I went back to the hostel and packed my  few remaining items into my 20L dry bag to prepare for my flight to Portland in the morning. These were my last moments in Alaska — back where I started at Spenard Hostel in Anchorage. I was ready to leave though, as much as I enjoyed it.

The next day I decided I wanted to camp by the river after all, so I broke, packed, unpacked, and set up near Caribou Creek. I ate some oatmeal and sulked a bit because it was rainy. Near my camp, I noticed some mushrooms growing out of moose poop. I know that there are mushrooms that grow out of poop that are hallucinogenic. If you’ve been following me for a while now, you will note that I had a stage in which I was very drawn by drugs (which I may write about later to give my stories more context). Now, I haven’t done any for a number of years, but they still tempt me every once in a while. I thought to myself, “what a lousy day, it would be much easier to trip balls on some shrooms and chill in my tent then try to make something of this day.” Drugs are a very passive way to deal with issues/have fun. I didn’t do those shrooms, and I probably wouldn’t have anyway because I wasn’t 100% sure what they were.

shroomage

I made myself go pan for gold. Mucky work it is, leaning in a numbing stream, scooping up muck, and pawing through that muck looking for the tiniest specks. I kept at it for a couple of hours. I did find some shiny speck, though some seemed silvery. When I went back to my camp to put those specks in a jar, I was frustrated to note that some had white and blue backs to them, as if they were candy wrapper chunks. I do think I found a couple of legit flecks, even though I ended up losing them. I got burned out on that and reverted to a crappy mood again. I walked and prayed it out though. I soon realized that my whole gold quest was stupid. Here I was in the midst of beauty complaining. I also realized that I was ignoring all the spiritual blessings that I should be happy about. I remembered a quote by Brother Lawrence that goes something like “we don’t need to run around looking for treasures when we have the Ultimate Treasure inside ourselves”. I decided then that I would go in my tent and trip out, but on the Spirit not on mushrooms. I would go look for treasure, but in the Spirit not in the stream. What a metaphor for the many ways people seek out happiness, but fail to look in the right place (I already knew this at the time, but in my imperfection revert to unspiritual frames of mind) Panning for gold is sort of like contemplation in that during the practice I felt like my consciousness was a cold, numb stream that was uninterested in spiritual things at the moment.
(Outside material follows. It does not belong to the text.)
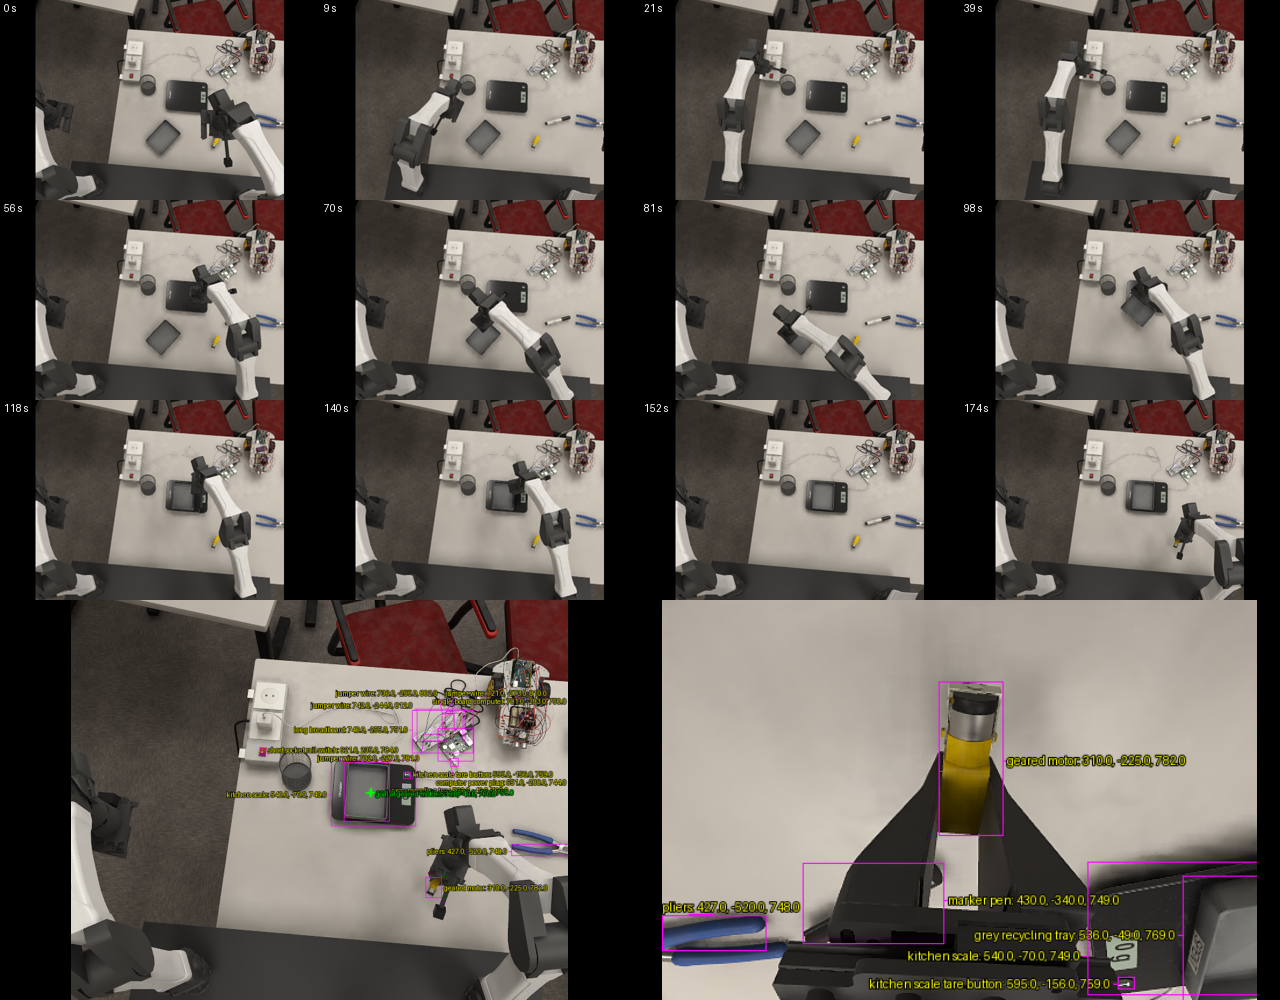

The gold of the knowledge and the presence of God also seeming like a flake in the muck of my thoughts that must be found with great diligence.

Caribou Creek

Caribou Creek

Caribou Creek

Caribou Creek

After some time of reading, prayer, and contemplation I did become more spiritually oriented — the cold stream of consciousness became warm and intoxicating and the the knowledge and presence of God far outshone the muck in my mind. I stayed in my tent for some hours, just gazing at God. I began to enjoy my surroundings more too, which shouldn’t have been difficult. Caribou Creek is a chocolate colored river surrounded by high rock walls and a forest (which was in its fall colors) I even considered staying another full day with no other purpose than being with God, but eventually decided against that. I packed up camp and started down the road. I walked for some miles and eventually came to Long Rifle Lodge — a restaurant overlooking Matanuska glacier. I got a fat burrito, a cinnamon roll, and some coffee.

Matanuska Glacier

Matanuska Glacier

I walked some more before getting picked up by a pink dump truck. This was the first time I had gotten picked up by an industrial vehicle (he later told me he wasn’t supposed to pick up hitchhikers, but his boss wouldn’t know). The driver was a friendly guy from Phoenix, in his 40s or so. He seemed to be quite the outdoorsman, which gave us something to talk about. We also chatted a bit about God, he too was a believer. He took me all the way to Palmer (40-60 miles). I walked through Palmer, hitching all the way, and on the Western edge of town a young guy named John picked me up and took me 20 miles or so down the road to Eagle River. He was 21 and already partner in his father’s construction business. It seems he has a bright future. From Eagle River, I followed a walking path into Anchorage for about 10 miles. The walk went by fast though because I felt like I was in a perpetual state of revelation, like I could see the meaning of the Gospel more clearly than usual. The theme of my meditation was the Kaleidoscopic view of the Gospel, which I may write about later, as I don’t have space in this article.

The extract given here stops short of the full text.